Поп издевается над своими слушателями и именно как над телятами, которые привыкли слушать попа. Один, правда, заметил – “ты какой-то интересный поп, разве такие попы бывают?” – “Я – человек и ничто человеческое мне не чуждо”. (Священник явно читал Достоевского, так как у Достоевского чёрт говорит – “сатана sum et nihil humanum…”).

Поп говорит:

– Налей-ка мне, сын мой, спирту, разбавь стакан на 25 % водой и дай мне, налей мне, сын мой простодушный, и да увидим дно.

Он строит всякие антиномии

– Я сказал, что Бога нет, а теперь скажу – да, есть; имя Ему – жизнь.

Итак, “могучий Бог” у него – жизнь; этот предлагает добро и зло вместе – это, собственно, и есть Бог, притом у него Бог – то с большой буквы, то с маленькой, а это уже авторская орфография.

Даже по Булгакову видно, что для того, чтобы написать и Мастера и сатану, надо было пропустить то и другое через себя; кольми паче Шукшину все эти чувства, и мысли, и сомнения, чаяния и богохульства надо было пропустить через себя, через глубины своего сердца.

Но, странное дело, поп из рассказа любит Есенина и, причем как бы имеет свое литературоведение.

– Вот жалеют, Есенин мало прожил (учитывая, что он повесился – В.Е.). Ровно – с песню. Будь она, эта песня, длинней, она не была бы такой щемящей – длинных песен не бывает.
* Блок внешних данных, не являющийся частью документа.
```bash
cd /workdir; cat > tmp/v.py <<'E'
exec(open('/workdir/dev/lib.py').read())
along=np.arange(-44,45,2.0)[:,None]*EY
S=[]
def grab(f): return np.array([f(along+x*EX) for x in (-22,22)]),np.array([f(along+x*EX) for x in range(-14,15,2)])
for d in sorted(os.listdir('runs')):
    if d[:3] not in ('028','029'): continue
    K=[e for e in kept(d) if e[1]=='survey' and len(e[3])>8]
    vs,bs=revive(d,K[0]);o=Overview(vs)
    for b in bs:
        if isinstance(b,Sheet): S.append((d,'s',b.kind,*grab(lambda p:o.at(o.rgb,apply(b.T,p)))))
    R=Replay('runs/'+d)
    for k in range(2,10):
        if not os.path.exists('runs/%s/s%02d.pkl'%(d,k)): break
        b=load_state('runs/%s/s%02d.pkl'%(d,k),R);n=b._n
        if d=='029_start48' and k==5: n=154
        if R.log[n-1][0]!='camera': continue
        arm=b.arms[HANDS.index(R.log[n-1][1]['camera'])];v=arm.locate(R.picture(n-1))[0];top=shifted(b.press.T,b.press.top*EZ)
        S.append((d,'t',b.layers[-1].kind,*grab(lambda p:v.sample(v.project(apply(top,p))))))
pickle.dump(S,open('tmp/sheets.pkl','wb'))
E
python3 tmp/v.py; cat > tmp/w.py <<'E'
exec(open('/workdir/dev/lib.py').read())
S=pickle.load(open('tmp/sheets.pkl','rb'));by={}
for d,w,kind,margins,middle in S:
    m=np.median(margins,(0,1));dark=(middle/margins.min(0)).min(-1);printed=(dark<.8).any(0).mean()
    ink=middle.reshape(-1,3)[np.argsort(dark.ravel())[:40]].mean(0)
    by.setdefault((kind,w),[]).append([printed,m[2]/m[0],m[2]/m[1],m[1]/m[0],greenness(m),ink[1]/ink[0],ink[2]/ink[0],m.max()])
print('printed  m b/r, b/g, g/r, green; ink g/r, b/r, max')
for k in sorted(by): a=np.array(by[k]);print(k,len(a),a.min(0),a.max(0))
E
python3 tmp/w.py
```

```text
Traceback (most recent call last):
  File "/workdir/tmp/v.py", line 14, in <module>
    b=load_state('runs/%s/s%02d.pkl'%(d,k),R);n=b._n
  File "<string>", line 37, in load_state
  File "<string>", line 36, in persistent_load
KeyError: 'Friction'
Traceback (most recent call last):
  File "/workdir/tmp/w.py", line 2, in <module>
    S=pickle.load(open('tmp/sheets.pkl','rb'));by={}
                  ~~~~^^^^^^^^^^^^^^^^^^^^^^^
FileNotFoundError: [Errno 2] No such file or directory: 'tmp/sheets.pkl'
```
– А у Вас в церкви как заведут...

– У нас не песня, у нас – стон.

Не надо забывать, что поп-то служащий, и денег у него – пачками, и их он нашел не на улице. И на вопрос:

– Любишь ли Есенина?

– Люблю.

– Споём?

– Я не умею.

– Слегка поддерживай, только не мешай.

И поп “загудел про клён заледенелый, да так грустно и умно как-то загудел, что и правда, защемило в груди. На словах – “ах, и сам я, что нынче чтой‑то стал не стойкий” поп ударил кулаком в столешницу и заплакал и затряс гривой:

– Милый, милый, любил крестьянина, жалел.

Максим почувствовал, что он тоже начинает любить попа.

И всерьёз, по-настоящему этому попу, чтобы ему на земле не мучиться, предлагают его убить и обращаются уже к нему – “попяра”.